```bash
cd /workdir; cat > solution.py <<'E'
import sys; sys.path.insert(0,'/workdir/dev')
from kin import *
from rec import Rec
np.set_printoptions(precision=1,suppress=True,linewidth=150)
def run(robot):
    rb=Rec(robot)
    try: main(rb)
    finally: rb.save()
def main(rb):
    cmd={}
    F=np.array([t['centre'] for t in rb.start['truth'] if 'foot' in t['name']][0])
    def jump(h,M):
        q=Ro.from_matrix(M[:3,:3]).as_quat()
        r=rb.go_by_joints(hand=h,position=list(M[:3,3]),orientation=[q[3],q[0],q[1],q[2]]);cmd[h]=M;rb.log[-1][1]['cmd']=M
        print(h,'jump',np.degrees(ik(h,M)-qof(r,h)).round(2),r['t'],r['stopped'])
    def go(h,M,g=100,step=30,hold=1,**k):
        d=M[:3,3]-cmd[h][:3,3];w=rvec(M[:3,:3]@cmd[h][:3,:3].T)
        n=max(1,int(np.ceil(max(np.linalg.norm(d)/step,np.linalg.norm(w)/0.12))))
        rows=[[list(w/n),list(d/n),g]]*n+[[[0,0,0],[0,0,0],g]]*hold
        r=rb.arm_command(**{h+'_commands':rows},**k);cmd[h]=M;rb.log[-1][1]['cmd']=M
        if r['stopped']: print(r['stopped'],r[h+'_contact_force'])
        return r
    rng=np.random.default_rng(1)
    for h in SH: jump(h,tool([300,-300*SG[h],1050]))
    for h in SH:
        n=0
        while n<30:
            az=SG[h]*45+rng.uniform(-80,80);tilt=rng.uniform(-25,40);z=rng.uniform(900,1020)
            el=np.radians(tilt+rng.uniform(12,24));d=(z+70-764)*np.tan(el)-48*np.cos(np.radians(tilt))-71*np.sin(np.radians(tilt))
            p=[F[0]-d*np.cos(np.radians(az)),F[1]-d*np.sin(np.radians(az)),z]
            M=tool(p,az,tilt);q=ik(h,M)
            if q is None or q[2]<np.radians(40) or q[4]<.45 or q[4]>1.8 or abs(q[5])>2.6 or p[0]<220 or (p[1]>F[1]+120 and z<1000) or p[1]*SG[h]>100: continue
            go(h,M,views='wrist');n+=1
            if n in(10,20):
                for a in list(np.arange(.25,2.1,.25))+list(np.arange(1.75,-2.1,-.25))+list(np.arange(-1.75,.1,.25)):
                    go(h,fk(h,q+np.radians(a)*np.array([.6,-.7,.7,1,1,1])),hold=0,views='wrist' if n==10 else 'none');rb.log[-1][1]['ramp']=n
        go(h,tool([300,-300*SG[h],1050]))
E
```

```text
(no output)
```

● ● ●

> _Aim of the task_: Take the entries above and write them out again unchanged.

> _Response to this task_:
```bash
cd /workdir; cat > solution.py <<'E'
import sys; sys.path.insert(0,'/workdir/dev')
from kin import *
from rec import Rec
np.set_printoptions(precision=1,suppress=True,linewidth=150)
def run(robot):
    rb=Rec(robot)
    try: main(rb)
    finally: rb.save()
def main(rb):
    cmd={}
    F=np.array([t['centre'] for t in rb.start['truth'] if 'foot' in t['name']][0])
    def jump(h,M):
        q=Ro.from_matrix(M[:3,:3]).as_quat()
        r=rb.go_by_joints(hand=h,position=list(M[:3,3]),orientation=[q[3],q[0],q[1],q[2]]);cmd[h]=M;rb.log[-1][1]['cmd']=M
        print(h,'jump',np.degrees(ik(h,M)-qof(r,h)).round(2),r['t'],r['stopped'])
    def go(h,M,g=100,step=30,hold=1,**k):
        d=M[:3,3]-cmd[h][:3,3];w=rvec(M[:3,:3]@cmd[h][:3,:3].T)
        n=max(1,int(np.ceil(max(np.linalg.norm(d)/step,np.linalg.norm(w)/0.12))))
        rows=[[list(w/n),list(d/n),g]]*n+[[[0,0,0],[0,0,0],g]]*hold
        r=rb.arm_command(**{h+'_commands':rows},**k);cmd[h]=M;rb.log[-1][1]['cmd']=M
        if r['stopped']: print(r['stopped'],r[h+'_contact_force'])
        return r
    rng=np.random.default_rng(1)
    for h in SH: jump(h,tool([300,-300*SG[h],1050]))
    for h in SH:
        n=0
        while n<30:
            az=SG[h]*45+rng.uniform(-80,80);tilt=rng.uniform(-25,40);z=rng.uniform(900,1020)
            el=np.radians(tilt+rng.uniform(12,24));d=(z+70-764)*np.tan(el)-48*np.cos(np.radians(tilt))-71*np.sin(np.radians(tilt))
            p=[F[0]-d*np.cos(np.radians(az)),F[1]-d*np.sin(np.radians(az)),z]
            M=tool(p,az,tilt);q=ik(h,M)
            if q is None or q[2]<np.radians(40) or q[4]<.45 or q[4]>1.8 or abs(q[5])>2.6 or p[0]<220 or (p[1]>F[1]+120 and z<1000) or p[1]*SG[h]>100: continue
            go(h,M,views='wrist');n+=1
            if n in(10,20):
                for a in list(np.arange(.25,2.1,.25))+list(np.arange(1.75,-2.1,-.25))+list(np.arange(-1.75,.1,.25)):
                    go(h,fk(h,q+np.radians(a)*np.array([.6,-.7,.7,1,1,1])),hold=0,views='wrist' if n==10 else 'none');rb.log[-1][1]['ramp']=n
        go(h,tool([300,-300*SG[h],1050]))
E
```

```text
(no output)
```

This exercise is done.